挑戦と共創で「気仙沼のフカヒレ」を守り、発展させる。

Vol.19
株式会社石渡商店

三陸屈指の港町・気仙沼。宮城県の北東端に位置し、狭い湾や入り江、岬がノコギリの刃のように細かく複雑に入り組んだリアス海岸が見られる、漁業の盛んな地域である。そんな気仙沼は「サメのまち」としての顔も持ち、サメの水揚げ量、フカヒレ加工業者の数はともに日本一を誇る。今回取材した『石渡商店(いしわたしょうてん)』は、気仙沼一筋・フカヒレ一筋65年の専門店である。創業以来、2011年の東日本大震災をはじめ数々の困難を乗り越えながら「サメのまち・気仙沼」をリードし続けている存在だ。代表取締役の石渡久師社長に、フカヒレ製造への情熱や気仙沼に対する思いを聞いた。

創業者・正男さんの研究者魂が『石渡商店』のルーツ

気仙沼はサメの水揚げ量やフカヒレ加工業者の数で日本一を誇る。

『石渡商店』の創業は1957年。三代目にあたる久師さんの祖父・正男さんが、それまで研究員として勤めていた大手食品会社を退職後、家族とともに神奈川県から気仙沼へ移住。そのあとに開始した、乾燥フカヒレの製造や香港など海外への輸出事業が『石渡商店』のはじまりである。
創業当時から気仙沼は日本有数のマグロの水揚げ港でもあった。このマグロ延縄漁の混獲魚としてサメは水揚げされる。しかし、当時は生のヒレを”そのまま”乾燥させる(乾燥した状態のものを「原ビレ」という)以外の加工技術が開発されていなかったため、乾燥に向かない腹ビレや尻ビレなどの小さい部位は廃棄処分されるだけだった。
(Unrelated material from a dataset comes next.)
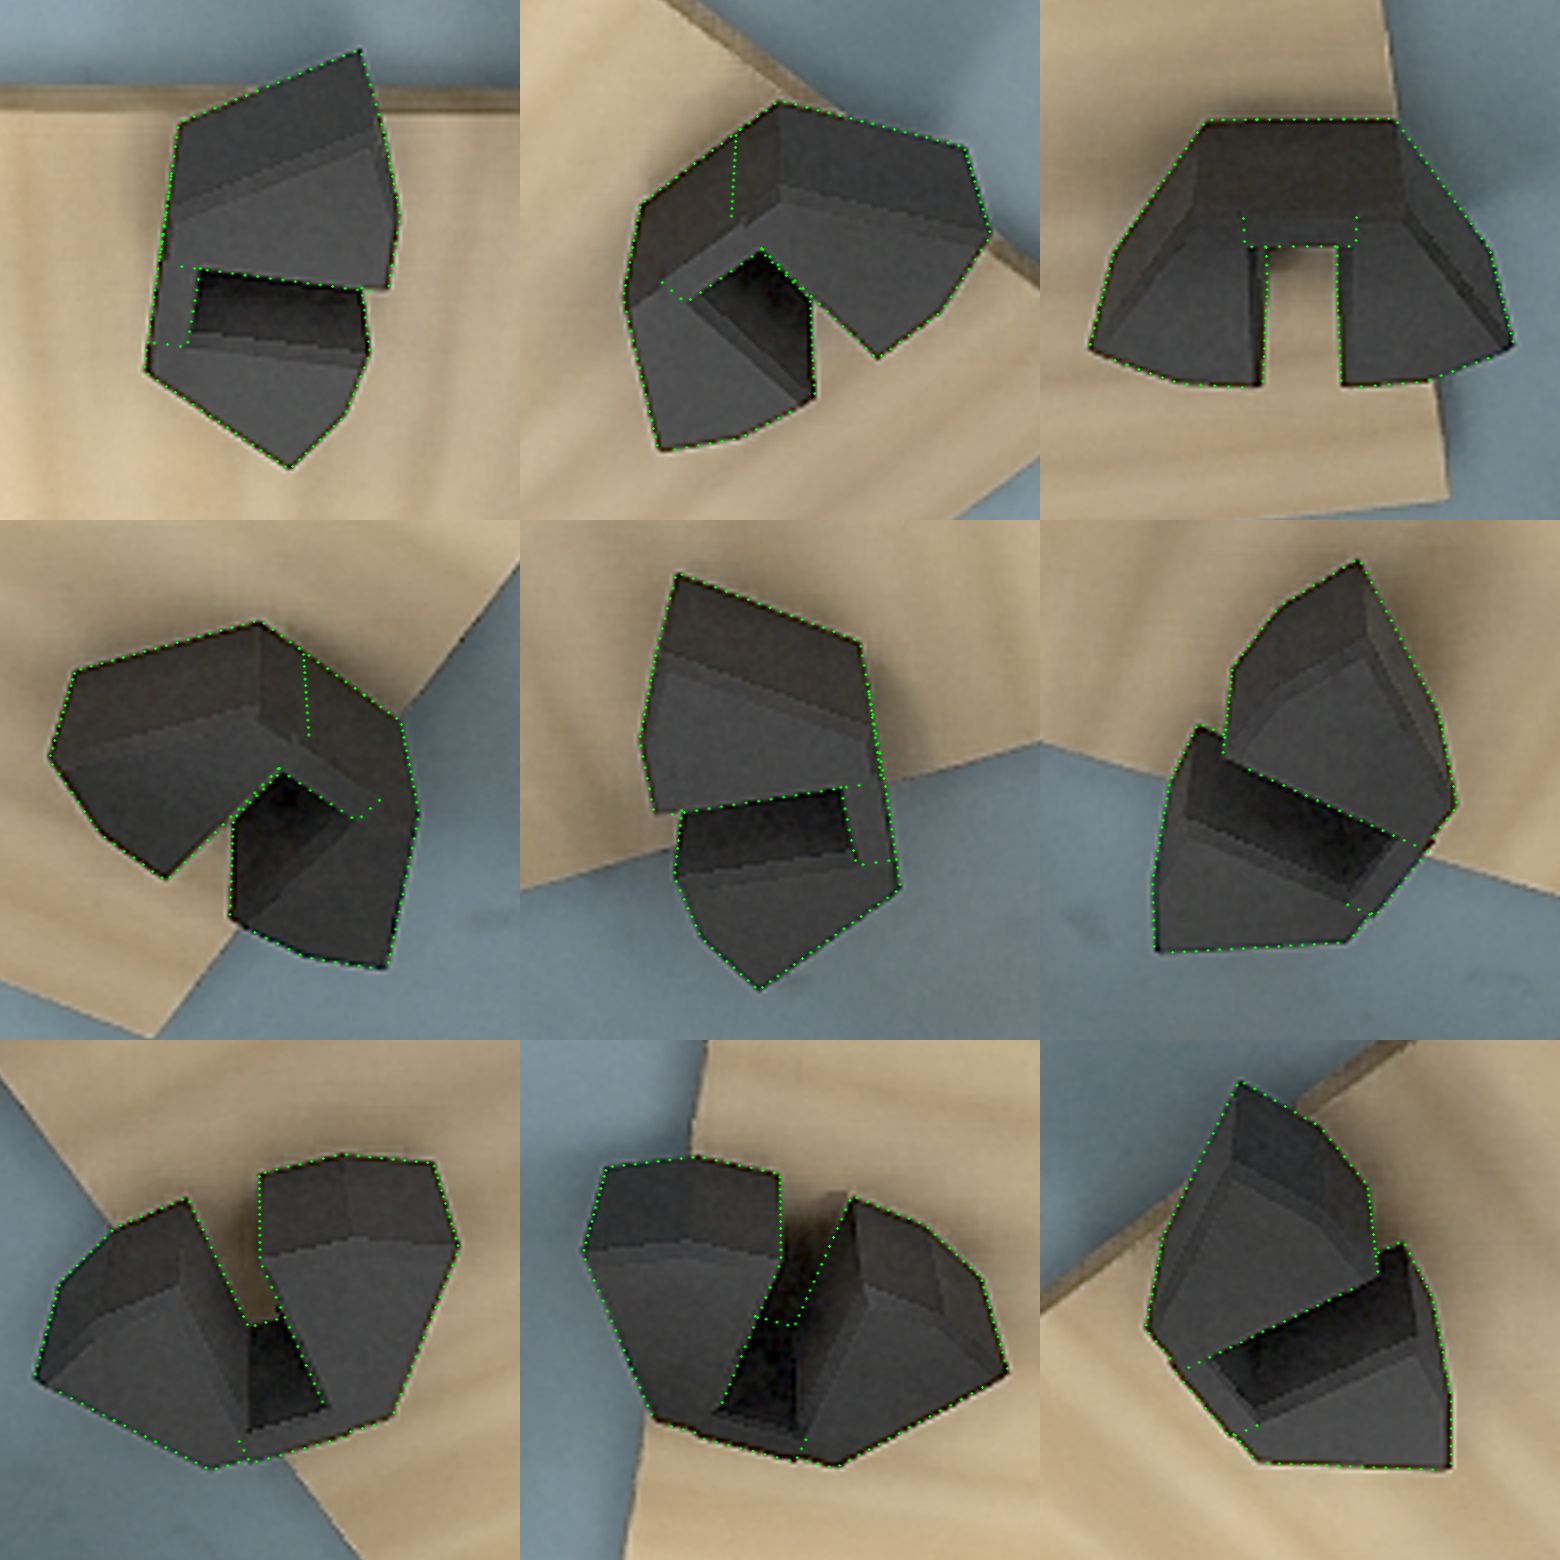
そんな状況を目の当たりにし、正男さんの研究者魂に火がつく。「捨てられるだけのフカヒレを活用することで事業を大きく発展させられるのではないか」と考えたのだ。やるべきこととして真っ先に頭に浮かんだのは、廃棄処分されるヒレを”生かす”こと。つまり、新たな製法の開発である。正男さんは、まず情報収集から動いていった。
「長く研究員として働いてきた祖父にとって、事前の情報収集はとても大事な作業だったのでしょう。自らの足を使って動いたり、人脈を使って詳しい人に聞いたり、あらゆる手段を使って情報を得ていたそうです。既存の情報の分析が、新しいモノや技術を生むヒントになる。祖父はそう考えていたのだと思います」。その言葉からは、祖父・正男さんの仕事に対する姿勢と、研究者魂への敬意を感じる。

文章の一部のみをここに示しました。